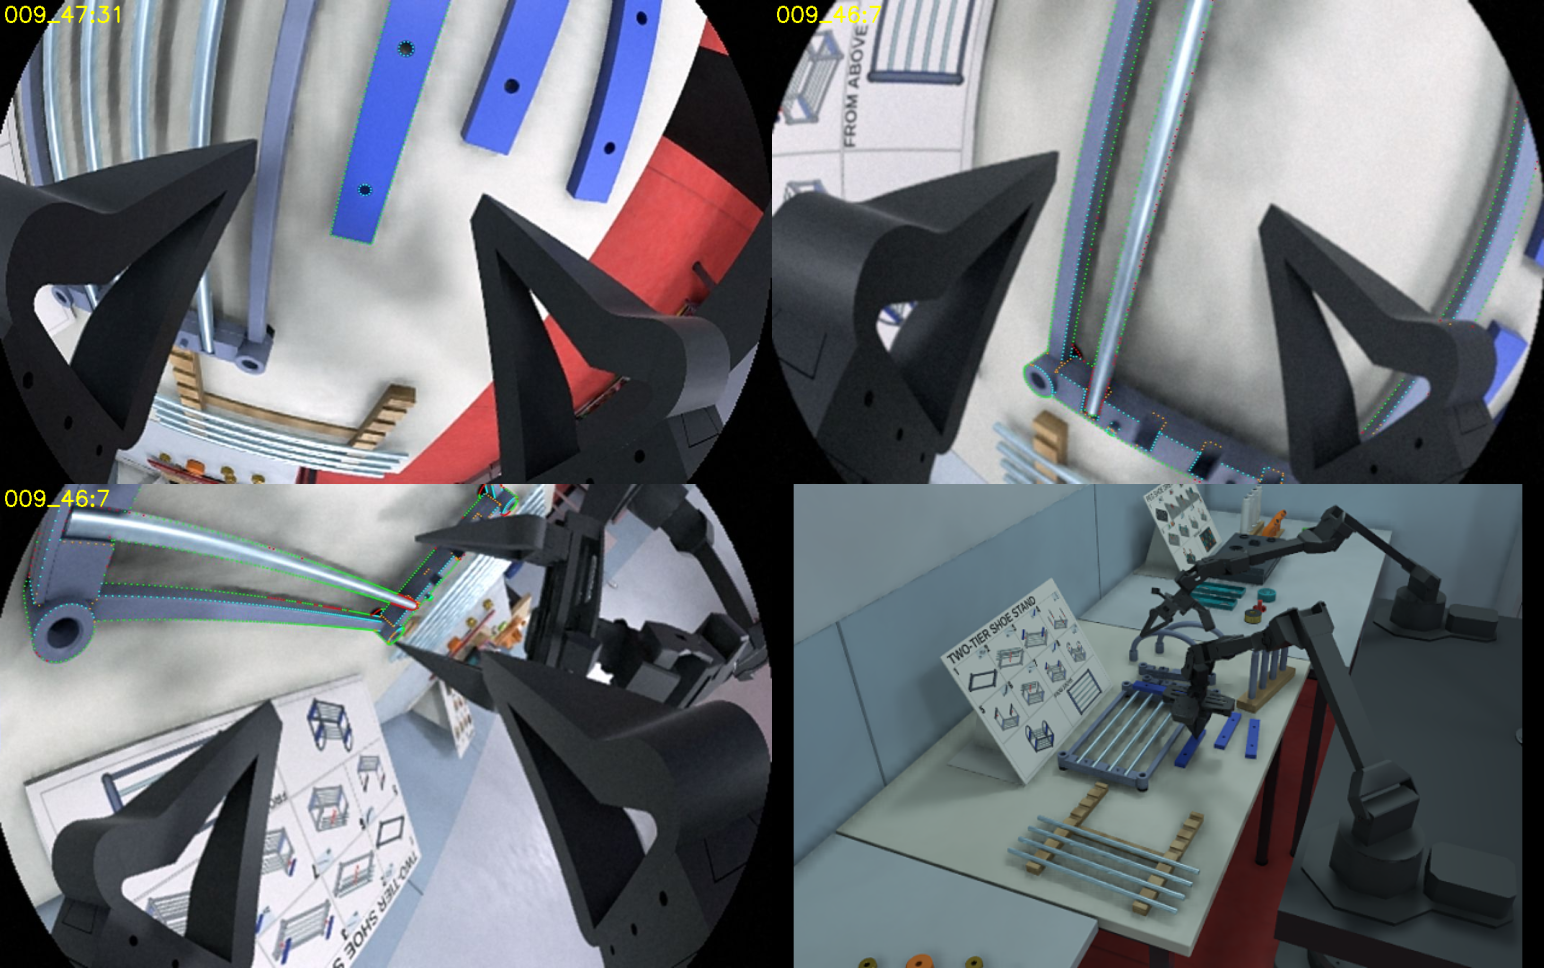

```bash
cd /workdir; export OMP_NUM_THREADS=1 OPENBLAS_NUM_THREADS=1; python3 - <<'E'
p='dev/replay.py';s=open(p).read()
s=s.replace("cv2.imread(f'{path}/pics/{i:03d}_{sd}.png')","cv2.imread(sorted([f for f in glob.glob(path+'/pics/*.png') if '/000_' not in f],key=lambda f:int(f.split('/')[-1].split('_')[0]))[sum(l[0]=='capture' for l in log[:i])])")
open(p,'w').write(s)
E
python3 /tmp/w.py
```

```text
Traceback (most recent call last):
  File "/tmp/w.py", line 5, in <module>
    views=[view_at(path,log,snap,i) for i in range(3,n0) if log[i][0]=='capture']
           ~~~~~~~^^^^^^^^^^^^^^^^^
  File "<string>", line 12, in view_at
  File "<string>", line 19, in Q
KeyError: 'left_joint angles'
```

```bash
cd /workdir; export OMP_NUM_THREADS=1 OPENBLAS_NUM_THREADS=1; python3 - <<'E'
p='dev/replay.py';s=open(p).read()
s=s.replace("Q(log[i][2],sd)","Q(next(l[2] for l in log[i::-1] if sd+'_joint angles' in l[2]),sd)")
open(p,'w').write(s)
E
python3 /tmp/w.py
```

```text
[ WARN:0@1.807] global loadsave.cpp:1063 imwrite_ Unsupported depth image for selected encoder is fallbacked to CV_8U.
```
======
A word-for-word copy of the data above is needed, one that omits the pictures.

```bash
cd /workdir; export OMP_NUM_THREADS=1 OPENBLAS_NUM_THREADS=1; python3 - <<'E'
p='dev/replay.py';s=open(p).read()
s=s.replace("cv2.imread(f'{path}/pics/{i:03d}_{sd}.png')","cv2.imread(sorted([f for f in glob.glob(path+'/pics/*.png') if '/000_' not in f],key=lambda f:int(f.split('/')[-1].split('_')[0]))[sum(l[0]=='capture' for l in log[:i])])")
open(p,'w').write(s)
E
python3 /tmp/w.py
```

```text
Traceback (most recent call last):
  File "/tmp/w.py", line 5, in <module>
    views=[view_at(path,log,snap,i) for i in range(3,n0) if log[i][0]=='capture']
           ~~~~~~~^^^^^^^^^^^^^^^^^
  File "<string>", line 12, in view_at
  File "<string>", line 19, in Q
KeyError: 'left_joint angles'
```

```bash
cd /workdir; export OMP_NUM_THREADS=1 OPENBLAS_NUM_THREADS=1; python3 - <<'E'
p='dev/replay.py';s=open(p).read()
s=s.replace("Q(log[i][2],sd)","Q(next(l[2] for l in log[i::-1] if sd+'_joint angles' in l[2]),sd)")
open(p,'w').write(s)
E
python3 /tmp/w.py
```

```text
[ WARN:0@1.807] global loadsave.cpp:1063 imwrite_ Unsupported depth image for selected encoder is fallbacked to CV_8U.
```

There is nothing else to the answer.